I’ve seen toddlers try to do what physicians do every day. That is, fit all these square and angular blocks into round holes. It doesn’t work for twoyear- olds much better than it does for the patients of modern medicine.

And, of course, the term “patient” is well chosen for the hopeful recipient of care. Because the medical machine into which she steps moves “exceeding slow.” Continued from Page D1

“It’s a process,” the nurse practitioner tells me with a straight face. She hasn’t noticed, you see, that it’s this farce written by playwrights we’ve never met and don’t really like. And we’re both playing our roles.

I’ve logged x-rays, consultations, an ER visit, a CT scan, two prescriptions that made me sicker, and a prescription Lidocaine patch that at least stops the pain for as long as I’m allowed to wear it.

What could have been done in three days has taken two weeks in a process of trial and error. And pain still wakes me in the night.

The internist reads the CT scan and sends me to a pain management doctor in the third week.

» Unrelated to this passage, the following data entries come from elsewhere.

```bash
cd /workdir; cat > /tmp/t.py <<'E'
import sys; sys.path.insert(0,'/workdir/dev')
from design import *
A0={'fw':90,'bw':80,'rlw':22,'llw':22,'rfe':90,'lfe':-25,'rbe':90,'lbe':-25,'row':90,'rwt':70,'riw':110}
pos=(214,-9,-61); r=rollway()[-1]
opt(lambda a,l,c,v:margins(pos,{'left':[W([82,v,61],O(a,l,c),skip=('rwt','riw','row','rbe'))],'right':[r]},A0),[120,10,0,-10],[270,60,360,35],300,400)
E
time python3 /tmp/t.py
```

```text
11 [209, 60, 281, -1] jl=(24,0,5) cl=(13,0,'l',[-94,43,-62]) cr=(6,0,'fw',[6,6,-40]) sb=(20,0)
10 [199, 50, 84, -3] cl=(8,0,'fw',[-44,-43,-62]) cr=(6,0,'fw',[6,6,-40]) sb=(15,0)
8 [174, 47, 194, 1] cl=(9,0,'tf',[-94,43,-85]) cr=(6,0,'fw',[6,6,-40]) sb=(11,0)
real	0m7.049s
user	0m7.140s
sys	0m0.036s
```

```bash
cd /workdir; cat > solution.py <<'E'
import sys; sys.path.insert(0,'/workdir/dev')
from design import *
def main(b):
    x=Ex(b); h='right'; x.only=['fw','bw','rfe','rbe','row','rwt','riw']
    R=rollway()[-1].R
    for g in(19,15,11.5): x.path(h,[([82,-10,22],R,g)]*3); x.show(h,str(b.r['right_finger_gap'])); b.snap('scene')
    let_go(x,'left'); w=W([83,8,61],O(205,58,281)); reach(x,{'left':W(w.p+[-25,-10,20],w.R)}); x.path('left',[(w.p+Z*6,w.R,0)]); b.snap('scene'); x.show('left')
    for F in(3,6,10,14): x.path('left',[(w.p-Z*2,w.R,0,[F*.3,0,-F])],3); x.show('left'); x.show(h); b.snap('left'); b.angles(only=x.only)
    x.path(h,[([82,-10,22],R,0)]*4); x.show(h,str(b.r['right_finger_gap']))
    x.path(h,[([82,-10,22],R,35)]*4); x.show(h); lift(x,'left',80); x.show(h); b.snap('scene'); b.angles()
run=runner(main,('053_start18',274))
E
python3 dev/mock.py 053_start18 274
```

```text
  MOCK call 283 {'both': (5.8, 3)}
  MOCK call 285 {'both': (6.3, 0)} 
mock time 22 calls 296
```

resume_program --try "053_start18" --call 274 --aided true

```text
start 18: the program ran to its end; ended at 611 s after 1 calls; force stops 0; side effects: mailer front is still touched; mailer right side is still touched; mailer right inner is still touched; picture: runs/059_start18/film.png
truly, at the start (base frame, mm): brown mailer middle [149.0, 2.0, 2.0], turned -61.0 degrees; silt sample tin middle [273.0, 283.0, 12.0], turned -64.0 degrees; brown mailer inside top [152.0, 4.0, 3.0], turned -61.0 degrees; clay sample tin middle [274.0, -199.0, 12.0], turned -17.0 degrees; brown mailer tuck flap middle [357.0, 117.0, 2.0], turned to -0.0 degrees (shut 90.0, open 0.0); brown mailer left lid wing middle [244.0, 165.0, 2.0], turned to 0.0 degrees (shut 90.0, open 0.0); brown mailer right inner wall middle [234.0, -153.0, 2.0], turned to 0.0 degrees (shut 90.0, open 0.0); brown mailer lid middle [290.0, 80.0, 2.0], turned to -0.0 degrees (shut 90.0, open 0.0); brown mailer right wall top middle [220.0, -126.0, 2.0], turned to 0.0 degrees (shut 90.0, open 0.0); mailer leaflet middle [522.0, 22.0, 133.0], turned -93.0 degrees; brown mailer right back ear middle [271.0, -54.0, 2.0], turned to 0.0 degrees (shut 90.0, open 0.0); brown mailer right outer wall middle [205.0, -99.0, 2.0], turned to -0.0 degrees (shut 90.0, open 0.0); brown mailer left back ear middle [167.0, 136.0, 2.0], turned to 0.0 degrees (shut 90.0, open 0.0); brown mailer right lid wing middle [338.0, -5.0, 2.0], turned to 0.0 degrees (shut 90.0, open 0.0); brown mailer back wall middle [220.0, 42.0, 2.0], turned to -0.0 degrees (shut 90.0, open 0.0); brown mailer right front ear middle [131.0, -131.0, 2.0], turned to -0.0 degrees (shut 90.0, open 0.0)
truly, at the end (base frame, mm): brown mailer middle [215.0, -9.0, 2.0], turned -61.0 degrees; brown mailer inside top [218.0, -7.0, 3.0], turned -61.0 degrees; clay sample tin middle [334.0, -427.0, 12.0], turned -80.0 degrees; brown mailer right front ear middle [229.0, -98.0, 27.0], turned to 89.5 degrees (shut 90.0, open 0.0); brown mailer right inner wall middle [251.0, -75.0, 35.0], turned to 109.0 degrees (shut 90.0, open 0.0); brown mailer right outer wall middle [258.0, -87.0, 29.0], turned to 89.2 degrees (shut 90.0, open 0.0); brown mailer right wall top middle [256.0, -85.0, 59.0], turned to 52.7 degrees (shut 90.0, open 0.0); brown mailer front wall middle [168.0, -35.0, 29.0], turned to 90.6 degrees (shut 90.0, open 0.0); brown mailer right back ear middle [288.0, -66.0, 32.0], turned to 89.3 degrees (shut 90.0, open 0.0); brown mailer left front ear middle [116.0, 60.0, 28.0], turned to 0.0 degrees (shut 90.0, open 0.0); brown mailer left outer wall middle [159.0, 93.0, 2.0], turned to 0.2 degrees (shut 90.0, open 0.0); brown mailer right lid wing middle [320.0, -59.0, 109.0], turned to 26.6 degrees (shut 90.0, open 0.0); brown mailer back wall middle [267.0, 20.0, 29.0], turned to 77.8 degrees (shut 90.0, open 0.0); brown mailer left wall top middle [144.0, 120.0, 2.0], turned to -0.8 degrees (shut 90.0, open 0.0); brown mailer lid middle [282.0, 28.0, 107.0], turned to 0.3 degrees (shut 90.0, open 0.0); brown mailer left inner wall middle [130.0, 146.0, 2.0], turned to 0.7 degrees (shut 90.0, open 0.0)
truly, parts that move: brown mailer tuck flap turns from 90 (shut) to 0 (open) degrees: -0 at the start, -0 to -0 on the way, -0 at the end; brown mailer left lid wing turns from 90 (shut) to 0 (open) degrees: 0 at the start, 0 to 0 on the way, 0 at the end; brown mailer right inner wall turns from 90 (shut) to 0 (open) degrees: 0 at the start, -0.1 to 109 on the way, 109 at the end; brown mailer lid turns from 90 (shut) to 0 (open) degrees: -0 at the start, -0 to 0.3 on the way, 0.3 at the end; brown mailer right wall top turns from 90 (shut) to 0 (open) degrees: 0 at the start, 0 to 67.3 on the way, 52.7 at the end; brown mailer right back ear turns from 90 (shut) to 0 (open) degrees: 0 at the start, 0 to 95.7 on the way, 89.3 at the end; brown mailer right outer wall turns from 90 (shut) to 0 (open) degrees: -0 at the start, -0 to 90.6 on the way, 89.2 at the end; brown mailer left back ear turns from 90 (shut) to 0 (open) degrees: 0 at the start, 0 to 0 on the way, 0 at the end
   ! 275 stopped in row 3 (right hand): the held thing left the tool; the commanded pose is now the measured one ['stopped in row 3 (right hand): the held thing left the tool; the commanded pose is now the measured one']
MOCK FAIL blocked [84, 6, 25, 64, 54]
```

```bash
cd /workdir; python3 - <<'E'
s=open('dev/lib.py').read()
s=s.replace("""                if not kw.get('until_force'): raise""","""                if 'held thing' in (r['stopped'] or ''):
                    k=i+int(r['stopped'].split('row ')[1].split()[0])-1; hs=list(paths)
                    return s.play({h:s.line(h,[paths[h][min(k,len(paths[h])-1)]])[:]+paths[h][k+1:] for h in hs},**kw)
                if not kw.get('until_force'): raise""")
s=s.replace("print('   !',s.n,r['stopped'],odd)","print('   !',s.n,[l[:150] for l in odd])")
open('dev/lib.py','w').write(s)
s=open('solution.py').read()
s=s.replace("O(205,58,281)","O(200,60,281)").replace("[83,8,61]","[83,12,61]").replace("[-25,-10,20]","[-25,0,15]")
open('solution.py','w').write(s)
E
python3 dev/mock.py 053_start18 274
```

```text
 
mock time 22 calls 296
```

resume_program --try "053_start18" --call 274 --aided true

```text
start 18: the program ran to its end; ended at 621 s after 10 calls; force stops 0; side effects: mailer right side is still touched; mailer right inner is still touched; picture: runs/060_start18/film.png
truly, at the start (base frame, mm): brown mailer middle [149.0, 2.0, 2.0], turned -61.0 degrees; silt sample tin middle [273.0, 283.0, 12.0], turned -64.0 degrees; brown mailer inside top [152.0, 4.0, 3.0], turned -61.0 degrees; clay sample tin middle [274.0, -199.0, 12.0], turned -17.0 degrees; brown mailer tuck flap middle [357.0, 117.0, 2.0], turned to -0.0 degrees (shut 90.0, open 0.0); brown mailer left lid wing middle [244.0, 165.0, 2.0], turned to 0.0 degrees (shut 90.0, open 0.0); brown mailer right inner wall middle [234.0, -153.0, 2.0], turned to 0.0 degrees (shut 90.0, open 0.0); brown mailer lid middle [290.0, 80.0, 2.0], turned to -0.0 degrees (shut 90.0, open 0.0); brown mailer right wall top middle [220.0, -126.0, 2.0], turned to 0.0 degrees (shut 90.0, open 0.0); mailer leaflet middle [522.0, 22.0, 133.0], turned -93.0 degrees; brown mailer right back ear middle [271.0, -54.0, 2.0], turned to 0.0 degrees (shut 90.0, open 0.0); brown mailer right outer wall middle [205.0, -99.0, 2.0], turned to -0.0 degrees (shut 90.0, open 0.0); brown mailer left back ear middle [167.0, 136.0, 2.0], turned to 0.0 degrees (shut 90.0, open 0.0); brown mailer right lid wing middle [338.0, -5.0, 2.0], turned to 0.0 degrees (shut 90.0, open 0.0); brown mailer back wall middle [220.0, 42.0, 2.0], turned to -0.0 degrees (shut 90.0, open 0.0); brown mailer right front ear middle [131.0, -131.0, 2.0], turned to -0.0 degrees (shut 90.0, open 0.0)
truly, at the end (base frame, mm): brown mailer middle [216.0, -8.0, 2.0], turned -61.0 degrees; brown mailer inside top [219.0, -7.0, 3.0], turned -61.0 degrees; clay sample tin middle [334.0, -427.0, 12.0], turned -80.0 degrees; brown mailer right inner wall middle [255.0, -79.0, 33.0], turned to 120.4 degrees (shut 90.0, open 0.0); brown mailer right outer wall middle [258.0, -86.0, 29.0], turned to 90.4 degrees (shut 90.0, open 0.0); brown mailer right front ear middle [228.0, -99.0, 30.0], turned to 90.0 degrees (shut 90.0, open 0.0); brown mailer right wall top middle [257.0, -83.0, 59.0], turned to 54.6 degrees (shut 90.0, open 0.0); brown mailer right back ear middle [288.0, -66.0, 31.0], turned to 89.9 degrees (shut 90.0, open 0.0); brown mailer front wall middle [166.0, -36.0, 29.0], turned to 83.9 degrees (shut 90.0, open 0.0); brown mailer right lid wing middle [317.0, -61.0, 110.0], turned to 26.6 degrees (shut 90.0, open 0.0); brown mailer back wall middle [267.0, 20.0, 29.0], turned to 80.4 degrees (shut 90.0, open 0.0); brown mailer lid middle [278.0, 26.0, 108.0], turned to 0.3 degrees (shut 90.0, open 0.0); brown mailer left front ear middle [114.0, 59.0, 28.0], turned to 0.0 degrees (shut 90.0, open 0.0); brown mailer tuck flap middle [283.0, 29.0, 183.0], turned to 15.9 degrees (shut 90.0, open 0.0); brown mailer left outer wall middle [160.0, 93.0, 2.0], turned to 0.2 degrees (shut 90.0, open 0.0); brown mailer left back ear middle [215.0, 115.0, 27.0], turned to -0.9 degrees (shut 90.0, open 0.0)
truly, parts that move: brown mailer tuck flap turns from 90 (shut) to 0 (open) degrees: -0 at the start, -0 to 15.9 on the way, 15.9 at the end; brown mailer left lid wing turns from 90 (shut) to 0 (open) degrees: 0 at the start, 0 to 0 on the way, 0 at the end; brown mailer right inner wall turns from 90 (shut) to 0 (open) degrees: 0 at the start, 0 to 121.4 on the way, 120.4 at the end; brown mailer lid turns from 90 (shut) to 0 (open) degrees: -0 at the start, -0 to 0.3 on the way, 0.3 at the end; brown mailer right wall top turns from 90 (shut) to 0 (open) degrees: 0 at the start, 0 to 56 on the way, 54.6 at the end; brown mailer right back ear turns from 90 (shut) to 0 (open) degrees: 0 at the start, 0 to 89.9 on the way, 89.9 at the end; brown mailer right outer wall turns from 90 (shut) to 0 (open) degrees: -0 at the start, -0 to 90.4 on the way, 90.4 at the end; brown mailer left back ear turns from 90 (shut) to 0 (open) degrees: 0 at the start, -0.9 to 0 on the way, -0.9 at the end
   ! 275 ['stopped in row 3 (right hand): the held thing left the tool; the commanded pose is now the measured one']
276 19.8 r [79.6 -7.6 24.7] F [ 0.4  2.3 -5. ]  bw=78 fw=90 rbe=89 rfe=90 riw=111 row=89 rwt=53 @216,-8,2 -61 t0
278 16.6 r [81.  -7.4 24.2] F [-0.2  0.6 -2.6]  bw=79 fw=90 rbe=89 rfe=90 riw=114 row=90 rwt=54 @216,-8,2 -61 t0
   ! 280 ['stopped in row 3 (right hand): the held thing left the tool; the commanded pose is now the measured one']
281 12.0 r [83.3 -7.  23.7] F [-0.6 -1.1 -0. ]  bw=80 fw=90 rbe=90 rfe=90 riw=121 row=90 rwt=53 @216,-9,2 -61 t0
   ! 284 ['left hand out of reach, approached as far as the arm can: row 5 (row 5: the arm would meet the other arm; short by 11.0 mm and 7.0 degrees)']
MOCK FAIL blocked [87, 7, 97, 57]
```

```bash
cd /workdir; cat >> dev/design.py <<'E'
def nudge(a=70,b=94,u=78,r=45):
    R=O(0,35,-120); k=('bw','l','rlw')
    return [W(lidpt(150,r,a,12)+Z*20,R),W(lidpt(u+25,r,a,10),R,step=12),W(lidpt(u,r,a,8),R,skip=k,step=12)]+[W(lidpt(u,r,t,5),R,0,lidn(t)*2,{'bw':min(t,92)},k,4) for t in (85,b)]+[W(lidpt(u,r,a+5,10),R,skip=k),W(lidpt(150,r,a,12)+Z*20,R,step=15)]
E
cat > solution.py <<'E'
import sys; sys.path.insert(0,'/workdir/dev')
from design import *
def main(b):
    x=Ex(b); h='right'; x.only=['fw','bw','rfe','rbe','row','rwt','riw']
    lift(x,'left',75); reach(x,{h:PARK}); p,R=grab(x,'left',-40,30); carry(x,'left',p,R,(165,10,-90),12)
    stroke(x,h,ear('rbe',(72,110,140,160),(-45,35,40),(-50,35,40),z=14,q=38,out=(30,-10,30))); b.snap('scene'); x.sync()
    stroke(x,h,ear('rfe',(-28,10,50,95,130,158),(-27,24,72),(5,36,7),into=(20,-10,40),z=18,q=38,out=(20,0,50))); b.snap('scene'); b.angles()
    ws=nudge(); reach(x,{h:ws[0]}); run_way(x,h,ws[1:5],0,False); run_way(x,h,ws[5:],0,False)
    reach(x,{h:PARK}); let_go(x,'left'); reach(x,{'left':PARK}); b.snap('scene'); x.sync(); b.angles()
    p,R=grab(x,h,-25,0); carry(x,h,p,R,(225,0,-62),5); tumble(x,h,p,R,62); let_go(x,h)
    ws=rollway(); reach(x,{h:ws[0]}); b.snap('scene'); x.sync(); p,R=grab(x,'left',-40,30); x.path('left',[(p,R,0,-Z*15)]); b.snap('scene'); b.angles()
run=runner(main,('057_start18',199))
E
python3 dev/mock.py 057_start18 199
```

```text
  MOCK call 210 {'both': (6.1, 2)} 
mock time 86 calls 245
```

At last, a chance at actual pain relief. A cortisone shot.

Nope. Not quite yet.

First, one more test--a new, fancy, full body nuclear bone scan that will allow exact placement of the cortisone.

Well, we certainly want that, don’t we? Placed wrong, it would do no good.

But before it can happen, two more weeks will be consumed in scheduling—two weeks minus six days of holidays.

That means I’ll miss my birthday trip to see my grandchildren— a big birthday, this year, as luck would have it. There was to be a celebration.

“Oh, you can celebrate that anytime,” a friend tells me.

And of course, she’s right. How I may feel about it is of no interest to anyone.